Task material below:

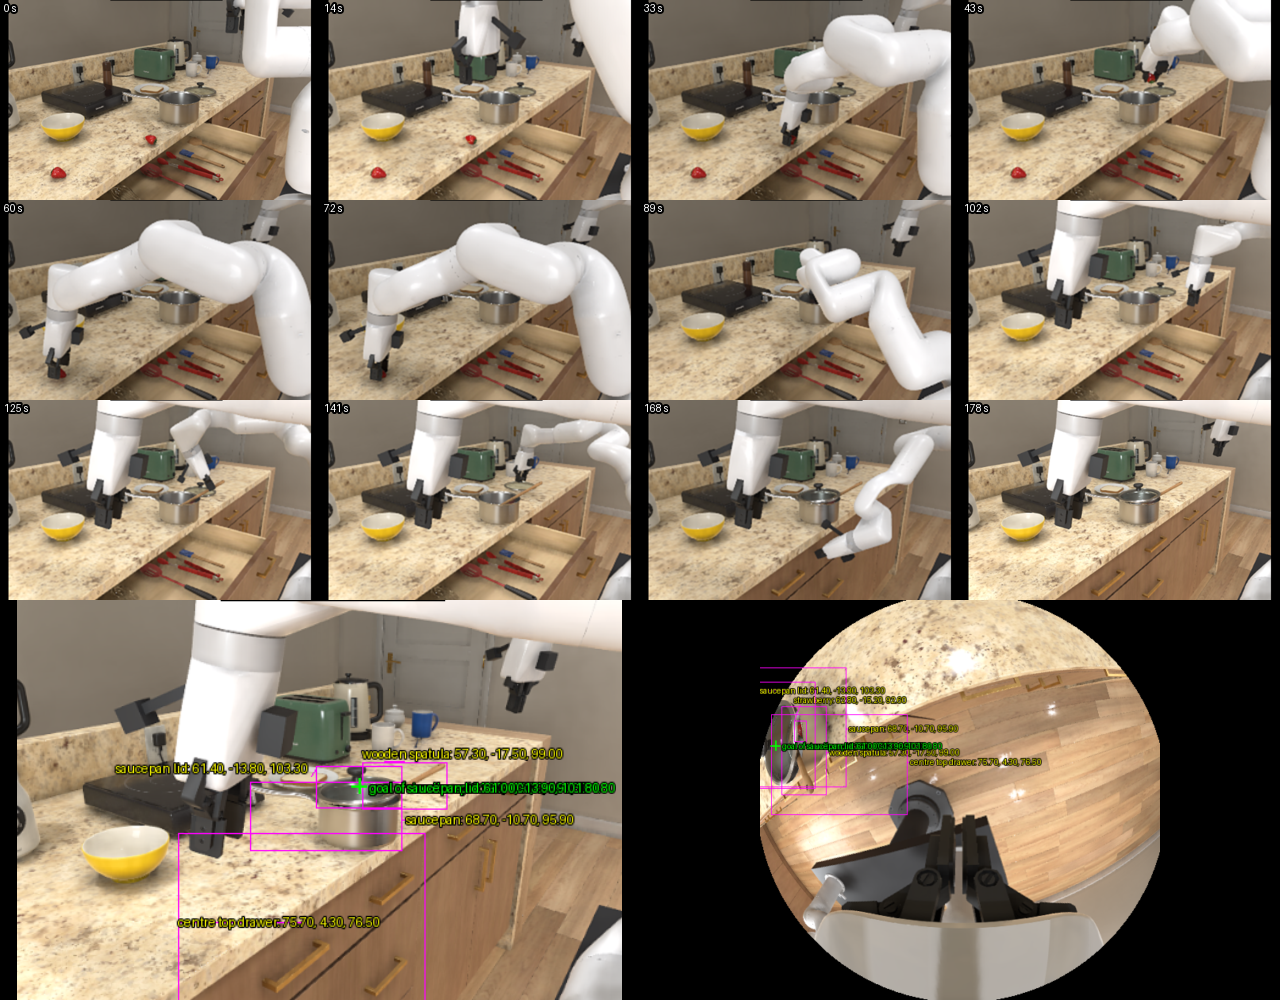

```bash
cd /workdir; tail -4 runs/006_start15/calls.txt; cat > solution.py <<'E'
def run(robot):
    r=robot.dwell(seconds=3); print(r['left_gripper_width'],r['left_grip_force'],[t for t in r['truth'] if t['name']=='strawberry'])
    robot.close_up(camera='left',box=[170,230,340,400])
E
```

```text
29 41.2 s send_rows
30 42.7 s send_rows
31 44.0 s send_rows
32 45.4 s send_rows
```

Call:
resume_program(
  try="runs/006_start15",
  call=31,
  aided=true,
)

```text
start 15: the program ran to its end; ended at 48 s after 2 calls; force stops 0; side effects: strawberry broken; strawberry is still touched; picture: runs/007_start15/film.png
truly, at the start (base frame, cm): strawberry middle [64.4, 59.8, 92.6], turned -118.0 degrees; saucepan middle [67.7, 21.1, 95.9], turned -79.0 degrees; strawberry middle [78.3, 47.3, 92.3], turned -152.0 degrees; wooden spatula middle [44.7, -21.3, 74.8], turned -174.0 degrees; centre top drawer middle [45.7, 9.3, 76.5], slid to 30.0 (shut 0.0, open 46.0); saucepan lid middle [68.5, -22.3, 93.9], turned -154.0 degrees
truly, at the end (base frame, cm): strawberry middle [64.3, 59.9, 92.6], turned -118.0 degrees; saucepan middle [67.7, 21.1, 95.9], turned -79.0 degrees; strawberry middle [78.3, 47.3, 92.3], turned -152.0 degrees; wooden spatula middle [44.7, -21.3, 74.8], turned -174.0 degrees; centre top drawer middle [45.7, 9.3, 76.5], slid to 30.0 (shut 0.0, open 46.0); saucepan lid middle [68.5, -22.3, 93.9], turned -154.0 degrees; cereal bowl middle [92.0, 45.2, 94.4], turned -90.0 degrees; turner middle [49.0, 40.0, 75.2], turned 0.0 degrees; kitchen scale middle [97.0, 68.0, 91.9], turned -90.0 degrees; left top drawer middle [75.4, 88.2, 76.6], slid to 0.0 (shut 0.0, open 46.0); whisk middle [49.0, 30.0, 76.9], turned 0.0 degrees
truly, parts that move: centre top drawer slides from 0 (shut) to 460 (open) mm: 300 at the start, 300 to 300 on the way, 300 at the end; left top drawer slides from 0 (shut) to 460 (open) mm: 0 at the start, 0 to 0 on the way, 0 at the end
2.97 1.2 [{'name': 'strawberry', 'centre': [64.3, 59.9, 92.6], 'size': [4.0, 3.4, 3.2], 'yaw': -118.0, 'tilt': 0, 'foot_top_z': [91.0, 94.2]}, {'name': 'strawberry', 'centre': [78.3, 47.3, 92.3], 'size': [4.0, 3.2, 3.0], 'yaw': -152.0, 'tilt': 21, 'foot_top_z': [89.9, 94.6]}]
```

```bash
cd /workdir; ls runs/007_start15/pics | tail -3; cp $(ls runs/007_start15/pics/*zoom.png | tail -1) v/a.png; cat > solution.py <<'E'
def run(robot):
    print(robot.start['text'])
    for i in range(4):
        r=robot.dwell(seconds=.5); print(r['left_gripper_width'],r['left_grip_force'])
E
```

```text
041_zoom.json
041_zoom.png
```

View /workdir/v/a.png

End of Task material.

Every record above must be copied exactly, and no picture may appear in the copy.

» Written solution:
```bash
cd /workdir; tail -4 runs/006_start15/calls.txt; cat > solution.py <<'E'
def run(robot):
    r=robot.dwell(seconds=3); print(r['left_gripper_width'],r['left_grip_force'],[t for t in r['truth'] if t['name']=='strawberry'])
    robot.close_up(camera='left',box=[170,230,340,400])
E
```

```text
29 41.2 s send_rows
30 42.7 s send_rows
31 44.0 s send_rows
32 45.4 s send_rows
```

Call:
resume_program(
  try="runs/006_start15",
  call=31,
  aided=true,
)

```text
start 15: the program ran to its end; ended at 48 s after 2 calls; force stops 0; side effects: strawberry broken; strawberry is still touched; picture: runs/007_start15/film.png
truly, at the start (base frame, cm): strawberry middle [64.4, 59.8, 92.6], turned -118.0 degrees; saucepan middle [67.7, 21.1, 95.9], turned -79.0 degrees; strawberry middle [78.3, 47.3, 92.3], turned -152.0 degrees; wooden spatula middle [44.7, -21.3, 74.8], turned -174.0 degrees; centre top drawer middle [45.7, 9.3, 76.5], slid to 30.0 (shut 0.0, open 46.0); saucepan lid middle [68.5, -22.3, 93.9], turned -154.0 degrees
truly, at the end (base frame, cm): strawberry middle [64.3, 59.9, 92.6], turned -118.0 degrees; saucepan middle [67.7, 21.1, 95.9], turned -79.0 degrees; strawberry middle [78.3, 47.3, 92.3], turned -152.0 degrees; wooden spatula middle [44.7, -21.3, 74.8], turned -174.0 degrees; centre top drawer middle [45.7, 9.3, 76.5], slid to 30.0 (shut 0.0, open 46.0); saucepan lid middle [68.5, -22.3, 93.9], turned -154.0 degrees; cereal bowl middle [92.0, 45.2, 94.4], turned -90.0 degrees; turner middle [49.0, 40.0, 75.2], turned 0.0 degrees; kitchen scale middle [97.0, 68.0, 91.9], turned -90.0 degrees; left top drawer middle [75.4, 88.2, 76.6], slid to 0.0 (shut 0.0, open 46.0); whisk middle [49.0, 30.0, 76.9], turned 0.0 degrees
truly, parts that move: centre top drawer slides from 0 (shut) to 460 (open) mm: 300 at the start, 300 to 300 on the way, 300 at the end; left top drawer slides from 0 (shut) to 460 (open) mm: 0 at the start, 0 to 0 on the way, 0 at the end
2.97 1.2 [{'name': 'strawberry', 'centre': [64.3, 59.9, 92.6], 'size': [4.0, 3.4, 3.2], 'yaw': -118.0, 'tilt': 0, 'foot_top_z': [91.0, 94.2]}, {'name': 'strawberry', 'centre': [78.3, 47.3, 92.3], 'size': [4.0, 3.2, 3.0], 'yaw': -152.0, 'tilt': 21, 'foot_top_z': [89.9, 94.6]}]
```

```bash
cd /workdir; ls runs/007_start15/pics | tail -3; cp $(ls runs/007_start15/pics/*zoom.png | tail -1) v/a.png; cat > solution.py <<'E'
def run(robot):
    print(robot.start['text'])
    for i in range(4):
        r=robot.dwell(seconds=.5); print(r['left_gripper_width'],r['left_grip_force'])
E
```

```text
041_zoom.json
041_zoom.png
```

View /workdir/v/a.png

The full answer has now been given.